EU Set to Experiment With Blockchain-Based Stock, Bond, and Fund Trading

Stock and bond issuance, trading, and settlement via blockchain technology can be tested in the EU for a five year period, with lawmakers Wednesday hailing the new pilot legislation as putting the bloc at the “forefront of innovation.”

Legislators at the European Parliament in Brussels supported the measures first proposed by the European Commission – which give the chance to test out new crypto applications that would otherwise be blocked by existing laws governing financial market infrastructure.

“It is not only vital to make existing financial legislation fit for digital, but also to show an openness towards new technology that could make financial markets safer and more efficient,” said MEP Johan Van Overtveldt, who negotiated a deal between Brussels and national governments that was already tentatively signed off on last year.

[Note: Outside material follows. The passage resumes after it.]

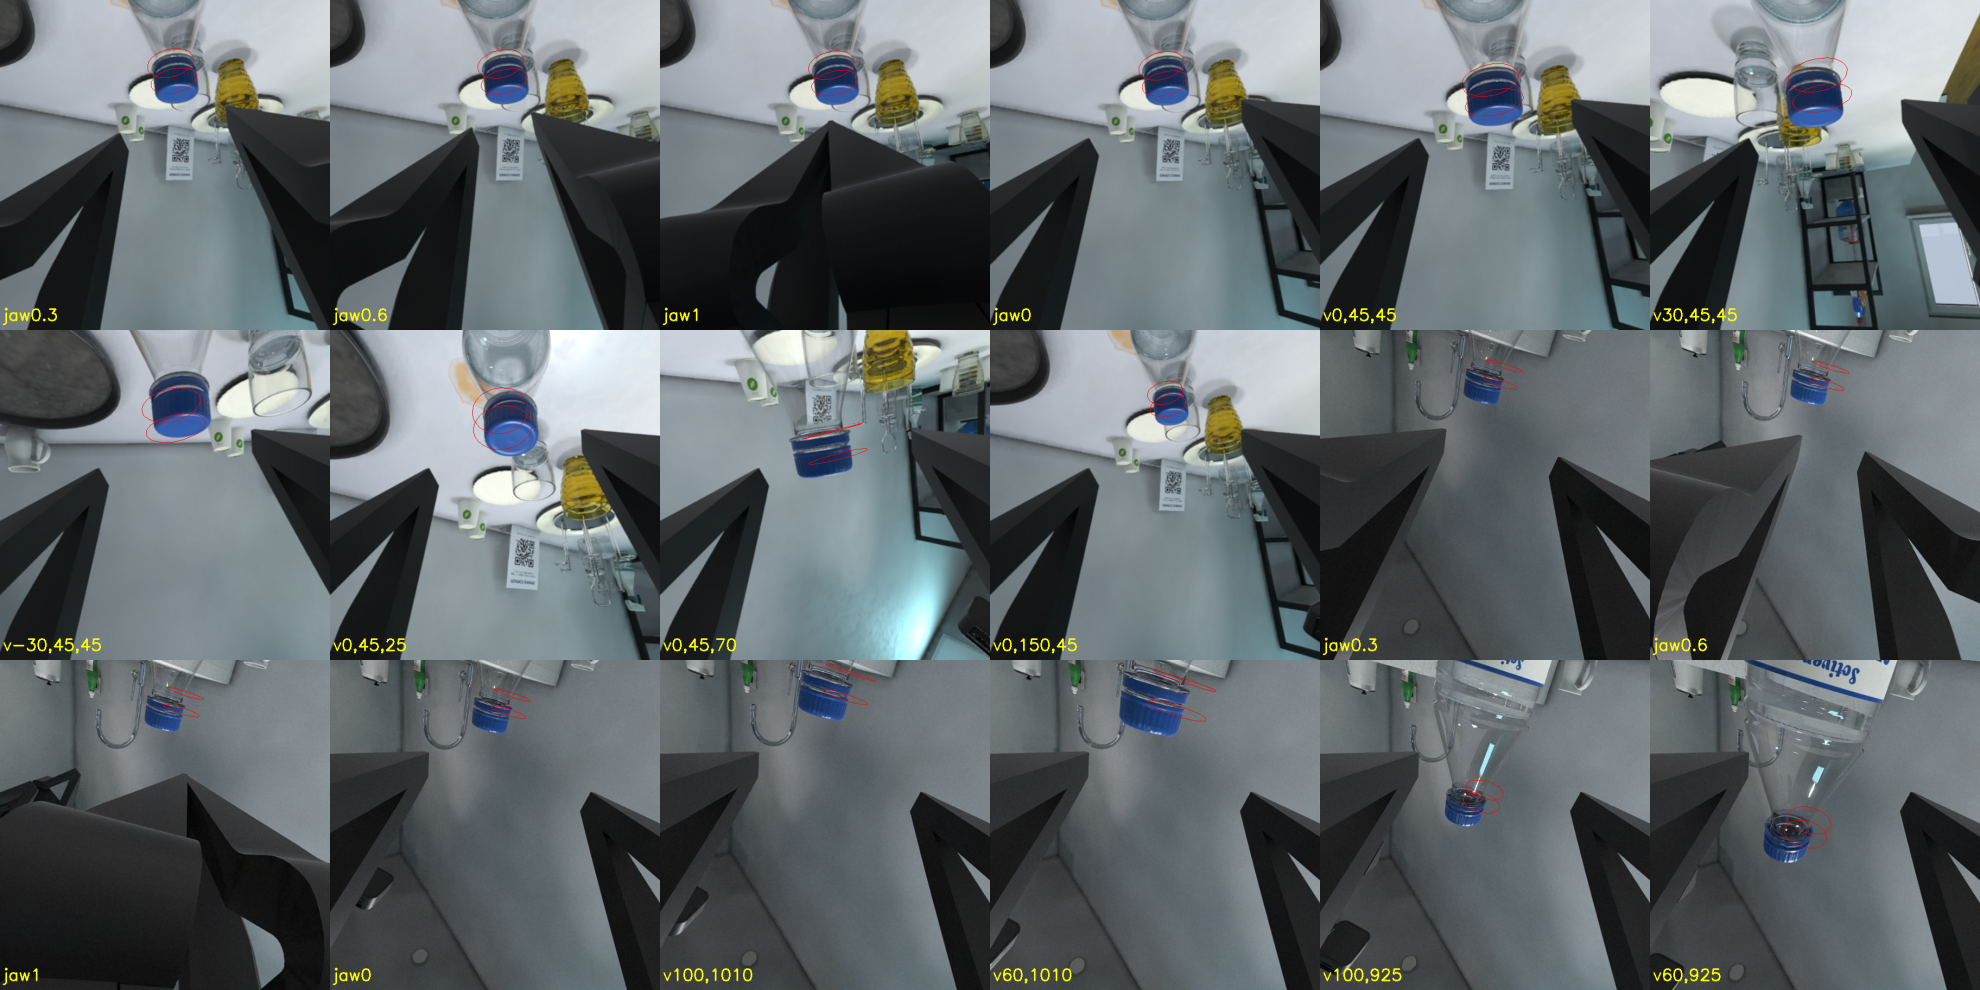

But Van Overtveldt, who previously served as Belgium’s finance minister, warned that crypto experiments that appeared to work on a small scale might still raise unexpected risks if they move beyond the pilot stage.

“What works in a limited testing environment does not necessarily work in a broader context,” he said, adding that lawmakers in the future would need to “thoroughly scrutinize the exemptions…before upscaling.”

Mairead McGuinness, the European Commission’s most senior financial-services official, hailed what she described as “groundbreaking work” that could enable financial markets to “safely experiment” with innovative technology more efficiently by allowing traditional financial instruments like stocks, bonds and exchange-traded funds to be tokenized in spite of strictures normally contained in EU law.

The plans, which now seem set to pass into law, represent a relatively pro-innovation move from a legislative body which is also dabbling with ending anonymity in online payments and limiting proof-of-work assets like Bitcoin because of their supposed environmental impact.

For some lawmakers, the pilot goes too far, and they say it amounts to a loophole in laws on financial trading and infrastructure intended to protect investors and safeguard financial stability.

Voting against the pilot project law “is not opposition to innovation ” said Ireland’s Chris MacManus, a member of parliament’s far-left political caucus, but “opposition to irresponsibility and industry lobbying leading to a pilot project spiraling into what would be effectively be an exercise in deregulation.”